Читать «По кому палка плачет? Рассказы о рязанских юродивых» онлайн - страница 4
Игорь Васильевич Евсин
Но Круглов думал другую думу. Завтра благодаря Марфе должны прийти Кафтановы, надо их умилостивить. Пожалуй, стоит молочного поросеночка зарезать. Баранинки на стол подать. Да водочки-смирновочки побольше. Может, сладится сватовство…
Из задумчивости его вывел какой-то странный петушиный крик за окном и вслед за тем – дикий гогот парней.
– Это еще что за потешки такие? – пробурчал Савелий и подошел к окну. Открыв створки, выглянул на улицу и действительно увидел потешающихся ребят и девок. А потешались они – Боже ж ты мой! – над Николкой, его сыном. Этот оглоед укутался в бабий платок и, подпрыгивая на одном месте, во всю глотку орал петухом! Позор! На всю округу позор! Кафтановы теперь ни за какие коврижки дочь за него не отдадут.
– Да что ж это такое! – вскричал Савелий. – Этого юрода ни в пир, ни в мир, ни в люди вывести нельзя!
Анна, поняв, в чем дело, охнула, привстала и тут же села. Опять привстала и опять села, словно ноги у нее отнялись.
– А все ты, Анька-встанька, виновата, – заметив телодвижения жены, грозно заговорил Савелий. – Затаскала его по монастырям, где богомольцы с придурью шляются. Насмотрелся он на них и стал к стыду глух, как блудливый петух! Да ты, Анька, встань, потрудись уж ради потехи-то. Посмотри, как на улице над нами гогочут: у богатого мужика уродила баба дурака!
Круглов сплюнул на пол и выскочил из дому. Марфа бросилась вслед за ним, метя по полу платьем, похожим на цветной веник.
Анна с протяжным вздохом встала, подошла к иконе Богородицы и, склонив голову, стала тревожно молиться о смягчении сердца своего мужа, который во гневе бывал страшен.

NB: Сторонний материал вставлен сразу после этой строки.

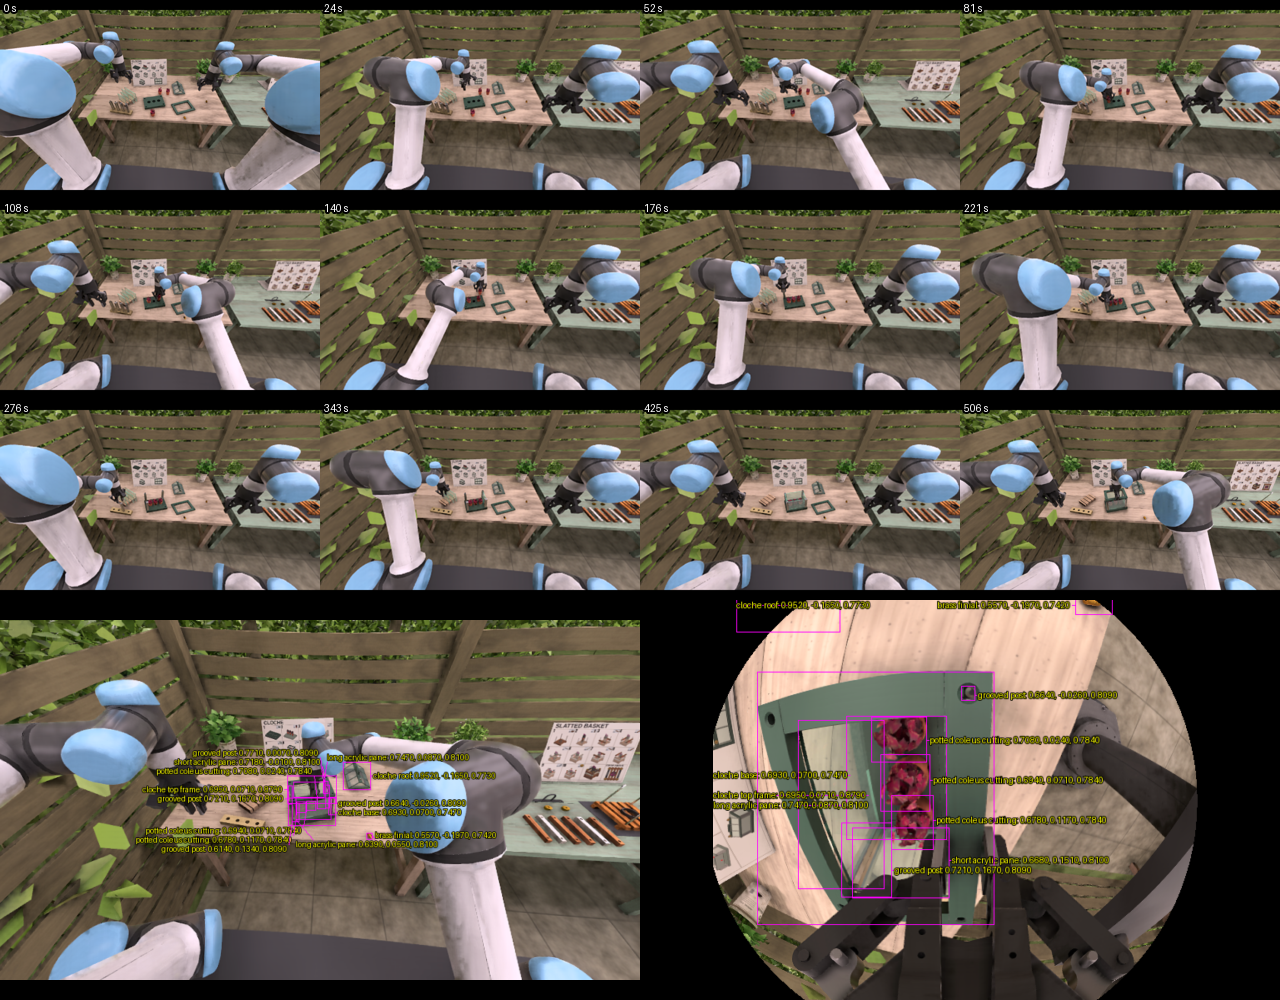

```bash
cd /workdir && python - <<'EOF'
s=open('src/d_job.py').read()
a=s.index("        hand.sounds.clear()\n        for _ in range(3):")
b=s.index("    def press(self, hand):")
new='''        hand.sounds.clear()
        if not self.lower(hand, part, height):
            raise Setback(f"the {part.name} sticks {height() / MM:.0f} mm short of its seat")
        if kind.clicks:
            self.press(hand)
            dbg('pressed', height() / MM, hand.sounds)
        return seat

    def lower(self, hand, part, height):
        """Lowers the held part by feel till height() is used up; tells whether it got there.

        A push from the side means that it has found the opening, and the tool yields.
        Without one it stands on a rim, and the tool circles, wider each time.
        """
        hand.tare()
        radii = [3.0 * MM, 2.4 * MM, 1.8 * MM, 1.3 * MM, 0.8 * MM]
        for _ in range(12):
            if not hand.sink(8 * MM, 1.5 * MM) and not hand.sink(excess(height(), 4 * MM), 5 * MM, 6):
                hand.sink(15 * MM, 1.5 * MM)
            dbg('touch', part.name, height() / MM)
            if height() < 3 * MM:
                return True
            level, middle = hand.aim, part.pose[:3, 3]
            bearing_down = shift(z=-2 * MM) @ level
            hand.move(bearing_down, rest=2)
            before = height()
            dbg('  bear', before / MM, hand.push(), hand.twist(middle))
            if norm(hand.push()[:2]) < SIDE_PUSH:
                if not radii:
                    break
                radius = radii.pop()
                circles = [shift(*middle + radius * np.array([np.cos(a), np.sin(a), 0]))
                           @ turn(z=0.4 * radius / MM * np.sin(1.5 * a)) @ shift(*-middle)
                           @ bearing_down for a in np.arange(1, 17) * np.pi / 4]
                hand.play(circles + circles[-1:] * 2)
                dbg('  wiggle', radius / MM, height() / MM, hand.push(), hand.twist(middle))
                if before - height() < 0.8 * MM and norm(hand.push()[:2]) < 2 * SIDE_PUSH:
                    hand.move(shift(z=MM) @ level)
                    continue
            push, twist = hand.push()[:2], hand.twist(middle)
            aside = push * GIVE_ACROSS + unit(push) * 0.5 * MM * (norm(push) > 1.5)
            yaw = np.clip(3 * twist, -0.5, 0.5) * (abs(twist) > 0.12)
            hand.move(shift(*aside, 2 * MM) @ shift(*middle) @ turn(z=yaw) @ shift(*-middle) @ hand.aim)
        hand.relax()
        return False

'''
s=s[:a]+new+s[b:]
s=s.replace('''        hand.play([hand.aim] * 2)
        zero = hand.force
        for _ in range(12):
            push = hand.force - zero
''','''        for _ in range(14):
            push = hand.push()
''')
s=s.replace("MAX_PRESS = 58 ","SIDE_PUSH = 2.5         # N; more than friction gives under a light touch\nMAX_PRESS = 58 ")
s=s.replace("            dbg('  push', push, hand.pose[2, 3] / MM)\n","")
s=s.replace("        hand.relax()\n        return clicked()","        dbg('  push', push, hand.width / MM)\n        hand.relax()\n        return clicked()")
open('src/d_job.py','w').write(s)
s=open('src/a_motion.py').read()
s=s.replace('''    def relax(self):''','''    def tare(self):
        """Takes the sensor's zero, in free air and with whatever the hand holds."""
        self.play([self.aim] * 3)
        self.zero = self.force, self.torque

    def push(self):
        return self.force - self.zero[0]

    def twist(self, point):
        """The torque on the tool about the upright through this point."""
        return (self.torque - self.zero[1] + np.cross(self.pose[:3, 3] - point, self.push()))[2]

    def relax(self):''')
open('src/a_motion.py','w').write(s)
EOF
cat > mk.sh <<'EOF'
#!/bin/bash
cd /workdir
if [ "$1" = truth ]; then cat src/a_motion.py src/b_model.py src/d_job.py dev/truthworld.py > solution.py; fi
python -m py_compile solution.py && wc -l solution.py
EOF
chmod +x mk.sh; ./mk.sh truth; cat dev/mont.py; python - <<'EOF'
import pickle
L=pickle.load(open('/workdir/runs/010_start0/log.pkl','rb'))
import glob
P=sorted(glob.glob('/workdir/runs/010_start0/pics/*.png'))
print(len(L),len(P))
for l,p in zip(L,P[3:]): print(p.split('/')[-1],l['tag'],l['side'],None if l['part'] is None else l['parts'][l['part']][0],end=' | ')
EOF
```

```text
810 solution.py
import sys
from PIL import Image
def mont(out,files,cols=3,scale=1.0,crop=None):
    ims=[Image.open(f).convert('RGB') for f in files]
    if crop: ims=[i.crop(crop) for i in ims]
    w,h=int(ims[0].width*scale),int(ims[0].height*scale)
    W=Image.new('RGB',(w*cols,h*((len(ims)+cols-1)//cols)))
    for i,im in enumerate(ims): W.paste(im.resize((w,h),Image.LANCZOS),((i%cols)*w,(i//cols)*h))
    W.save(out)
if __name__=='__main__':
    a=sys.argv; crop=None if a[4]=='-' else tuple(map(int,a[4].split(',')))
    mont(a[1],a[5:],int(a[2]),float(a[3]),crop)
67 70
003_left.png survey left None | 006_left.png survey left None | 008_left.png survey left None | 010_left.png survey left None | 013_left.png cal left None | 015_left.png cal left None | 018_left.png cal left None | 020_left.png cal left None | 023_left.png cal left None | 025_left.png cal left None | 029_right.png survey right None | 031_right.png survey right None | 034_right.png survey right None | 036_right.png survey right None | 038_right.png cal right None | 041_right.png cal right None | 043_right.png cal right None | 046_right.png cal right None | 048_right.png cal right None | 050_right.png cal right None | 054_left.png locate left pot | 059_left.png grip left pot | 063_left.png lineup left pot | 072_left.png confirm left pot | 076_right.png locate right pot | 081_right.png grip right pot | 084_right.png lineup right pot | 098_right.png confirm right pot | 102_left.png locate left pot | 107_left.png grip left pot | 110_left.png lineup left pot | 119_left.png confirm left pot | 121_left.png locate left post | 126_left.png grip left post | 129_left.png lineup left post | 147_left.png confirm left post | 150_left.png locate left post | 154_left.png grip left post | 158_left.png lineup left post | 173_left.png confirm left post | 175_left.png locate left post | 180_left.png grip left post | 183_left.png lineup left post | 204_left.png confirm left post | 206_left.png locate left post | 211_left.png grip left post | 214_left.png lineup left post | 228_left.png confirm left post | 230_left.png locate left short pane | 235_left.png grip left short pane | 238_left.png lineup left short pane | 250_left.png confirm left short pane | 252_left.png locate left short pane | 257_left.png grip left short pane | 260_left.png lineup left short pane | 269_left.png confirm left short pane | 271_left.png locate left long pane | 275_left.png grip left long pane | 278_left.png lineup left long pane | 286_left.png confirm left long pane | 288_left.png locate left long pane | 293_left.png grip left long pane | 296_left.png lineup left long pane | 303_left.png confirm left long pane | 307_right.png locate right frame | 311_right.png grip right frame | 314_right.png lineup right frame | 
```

А тем временем Савелий Иванович подбежал к сыну, схватил его за шиворот, затащил во двор и, ударив прямо в лицо, сбил с ног. У Николки из носа красной струйкой медленно потекла кровь, но Савелий не унимался. Распалившись, он стал бить сына ногами. Тот даже не пытался защищаться. Мало того, не издавал ни звука. Яро, с остервенением выплеснув свой гнев, Савелий сплюнул и ушел в темный, угрюмый амбар, где у него хранилась самогонка.
Анна, выбежавшая на шум, заплакала-запричитала:
– Ой, горюшко ты мое, почто ж ты папку до греха довел, почто мамку так огорчил!
Приподняв голову, Николка с трудом пролепетал разбитыми, опухшими губами:
– Не стану я жить, как папка говорит, а стану – как Бог велит. Кукарекать стану, лаять стану, скакать и прыгать, только б не жениться.
– Да что ж ты, сердешный, жениться-то не хочешь?
– Потому что Богу хочу угождать, а не жене.
Николка с трудом поднялся и, пошатываясь, побрел к колодцу. Обернулся к заплаканной матери, улыбнулся лиловой улыбкой и громко, чтоб отец услышал его из своего угрюмого амбара, весело воскликнул:
– Три судьбы – три беды! Одна беда – холостым остаться. Другая беда – жениться. А третья беда – что никто не пойдет за меня!
Савелий Иванович, с расстройства опрокидывая в рот третью стопку зеленой лихой самогонки, поперхнулся, вонючая жидкость попала в нос, и его затошнило. Он присел на корявый березовый стулок и, отдышавшись, посмотрел в открытую дверь. На дворе, у колодца, Николка смывал с лица кровь.